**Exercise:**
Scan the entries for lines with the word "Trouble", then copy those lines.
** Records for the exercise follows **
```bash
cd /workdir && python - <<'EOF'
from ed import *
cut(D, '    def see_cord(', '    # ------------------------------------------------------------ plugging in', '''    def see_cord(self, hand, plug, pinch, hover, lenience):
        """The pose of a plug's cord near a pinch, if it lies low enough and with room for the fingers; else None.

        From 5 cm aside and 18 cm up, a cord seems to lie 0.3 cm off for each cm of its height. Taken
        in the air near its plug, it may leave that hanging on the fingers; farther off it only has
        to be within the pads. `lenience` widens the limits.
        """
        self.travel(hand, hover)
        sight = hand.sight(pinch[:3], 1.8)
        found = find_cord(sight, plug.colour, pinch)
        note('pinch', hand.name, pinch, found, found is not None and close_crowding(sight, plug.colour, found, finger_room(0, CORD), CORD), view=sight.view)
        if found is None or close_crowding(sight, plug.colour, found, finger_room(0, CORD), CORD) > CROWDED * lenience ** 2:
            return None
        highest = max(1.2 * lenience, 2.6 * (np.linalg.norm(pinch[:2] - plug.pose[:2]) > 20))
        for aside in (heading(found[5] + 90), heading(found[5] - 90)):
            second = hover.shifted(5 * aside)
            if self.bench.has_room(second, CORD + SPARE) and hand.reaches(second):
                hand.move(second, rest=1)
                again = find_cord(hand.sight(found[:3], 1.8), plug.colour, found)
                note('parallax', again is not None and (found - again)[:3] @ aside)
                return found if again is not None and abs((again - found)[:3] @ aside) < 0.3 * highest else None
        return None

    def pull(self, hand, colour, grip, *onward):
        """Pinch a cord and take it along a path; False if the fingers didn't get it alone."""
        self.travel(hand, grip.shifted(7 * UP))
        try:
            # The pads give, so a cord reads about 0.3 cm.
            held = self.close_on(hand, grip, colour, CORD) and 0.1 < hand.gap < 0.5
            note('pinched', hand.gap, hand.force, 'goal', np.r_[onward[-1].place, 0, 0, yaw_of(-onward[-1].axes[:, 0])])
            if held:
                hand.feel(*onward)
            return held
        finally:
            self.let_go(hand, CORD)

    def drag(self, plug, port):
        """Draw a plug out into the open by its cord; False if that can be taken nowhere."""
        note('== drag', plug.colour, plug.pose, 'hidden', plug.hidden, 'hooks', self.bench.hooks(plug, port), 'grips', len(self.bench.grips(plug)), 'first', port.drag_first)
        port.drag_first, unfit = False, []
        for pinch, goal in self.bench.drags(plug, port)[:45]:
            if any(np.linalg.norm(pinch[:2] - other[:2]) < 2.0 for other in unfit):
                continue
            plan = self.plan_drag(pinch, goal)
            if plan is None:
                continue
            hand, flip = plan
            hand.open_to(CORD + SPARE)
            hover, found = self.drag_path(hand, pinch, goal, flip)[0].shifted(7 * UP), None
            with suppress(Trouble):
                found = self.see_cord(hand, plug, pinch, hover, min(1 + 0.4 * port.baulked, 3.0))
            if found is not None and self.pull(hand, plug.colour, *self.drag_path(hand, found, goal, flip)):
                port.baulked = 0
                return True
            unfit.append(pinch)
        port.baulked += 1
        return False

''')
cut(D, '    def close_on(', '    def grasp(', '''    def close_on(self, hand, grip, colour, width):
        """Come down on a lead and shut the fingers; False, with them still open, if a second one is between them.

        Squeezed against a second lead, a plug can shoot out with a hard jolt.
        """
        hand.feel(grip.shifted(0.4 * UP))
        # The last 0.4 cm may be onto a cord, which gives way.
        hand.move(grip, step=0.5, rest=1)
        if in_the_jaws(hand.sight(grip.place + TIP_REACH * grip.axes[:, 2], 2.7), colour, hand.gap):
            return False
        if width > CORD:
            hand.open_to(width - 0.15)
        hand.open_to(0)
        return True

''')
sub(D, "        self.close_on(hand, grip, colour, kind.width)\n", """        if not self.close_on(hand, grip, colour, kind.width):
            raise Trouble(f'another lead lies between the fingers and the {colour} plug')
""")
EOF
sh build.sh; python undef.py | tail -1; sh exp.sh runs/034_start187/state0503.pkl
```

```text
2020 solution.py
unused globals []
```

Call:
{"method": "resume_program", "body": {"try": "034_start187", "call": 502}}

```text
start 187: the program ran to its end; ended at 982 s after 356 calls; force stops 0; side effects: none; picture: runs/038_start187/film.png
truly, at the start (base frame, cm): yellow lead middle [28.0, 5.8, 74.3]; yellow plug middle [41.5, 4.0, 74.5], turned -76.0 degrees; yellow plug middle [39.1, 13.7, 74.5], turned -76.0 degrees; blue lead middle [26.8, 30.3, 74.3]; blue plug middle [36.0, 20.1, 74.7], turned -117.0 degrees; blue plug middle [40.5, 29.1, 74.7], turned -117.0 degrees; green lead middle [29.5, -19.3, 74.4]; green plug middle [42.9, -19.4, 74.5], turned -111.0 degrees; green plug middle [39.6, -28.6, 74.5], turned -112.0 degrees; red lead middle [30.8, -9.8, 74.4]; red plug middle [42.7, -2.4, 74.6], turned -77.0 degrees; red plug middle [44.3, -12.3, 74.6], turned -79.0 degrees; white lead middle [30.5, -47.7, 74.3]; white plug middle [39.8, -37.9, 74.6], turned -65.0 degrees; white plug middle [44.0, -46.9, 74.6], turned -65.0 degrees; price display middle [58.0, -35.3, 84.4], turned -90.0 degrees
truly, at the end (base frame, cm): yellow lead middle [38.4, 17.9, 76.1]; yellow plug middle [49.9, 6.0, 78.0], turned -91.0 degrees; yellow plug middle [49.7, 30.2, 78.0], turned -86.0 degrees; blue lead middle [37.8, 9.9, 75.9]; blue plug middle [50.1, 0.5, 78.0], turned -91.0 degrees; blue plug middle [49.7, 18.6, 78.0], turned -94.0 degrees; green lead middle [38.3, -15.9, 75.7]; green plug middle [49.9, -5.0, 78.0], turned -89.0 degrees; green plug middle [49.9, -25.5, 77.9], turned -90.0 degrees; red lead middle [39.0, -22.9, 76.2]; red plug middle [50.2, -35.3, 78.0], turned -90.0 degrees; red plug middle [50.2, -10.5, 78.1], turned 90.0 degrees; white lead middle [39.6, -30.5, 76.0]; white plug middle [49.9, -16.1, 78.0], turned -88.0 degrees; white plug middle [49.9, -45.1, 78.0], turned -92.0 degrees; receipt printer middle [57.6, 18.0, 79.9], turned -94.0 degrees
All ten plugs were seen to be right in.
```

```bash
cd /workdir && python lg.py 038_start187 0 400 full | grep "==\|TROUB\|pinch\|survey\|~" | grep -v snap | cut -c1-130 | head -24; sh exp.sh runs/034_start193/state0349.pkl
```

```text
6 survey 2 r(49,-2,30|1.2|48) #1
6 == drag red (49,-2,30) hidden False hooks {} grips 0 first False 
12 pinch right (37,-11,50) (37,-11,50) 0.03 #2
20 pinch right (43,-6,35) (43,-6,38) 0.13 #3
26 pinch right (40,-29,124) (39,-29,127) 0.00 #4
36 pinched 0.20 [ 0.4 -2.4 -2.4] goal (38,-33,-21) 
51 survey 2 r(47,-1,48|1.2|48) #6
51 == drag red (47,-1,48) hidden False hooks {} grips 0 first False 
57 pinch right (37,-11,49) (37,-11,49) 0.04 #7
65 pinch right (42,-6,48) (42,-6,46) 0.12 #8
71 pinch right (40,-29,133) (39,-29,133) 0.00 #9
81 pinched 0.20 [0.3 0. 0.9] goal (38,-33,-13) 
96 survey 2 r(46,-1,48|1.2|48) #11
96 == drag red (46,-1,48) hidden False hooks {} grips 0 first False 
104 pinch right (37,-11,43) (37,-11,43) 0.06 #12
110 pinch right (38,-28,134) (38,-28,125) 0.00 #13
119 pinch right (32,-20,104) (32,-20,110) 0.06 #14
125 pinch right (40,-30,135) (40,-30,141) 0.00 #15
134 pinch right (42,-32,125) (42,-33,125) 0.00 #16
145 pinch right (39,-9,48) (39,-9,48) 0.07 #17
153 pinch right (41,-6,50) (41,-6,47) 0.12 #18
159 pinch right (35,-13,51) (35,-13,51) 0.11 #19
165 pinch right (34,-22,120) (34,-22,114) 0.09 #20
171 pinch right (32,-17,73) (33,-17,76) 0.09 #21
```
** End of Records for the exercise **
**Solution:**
            with suppress(Trouble):
            raise Trouble(f'another lead lies between the fingers and the {colour} plug')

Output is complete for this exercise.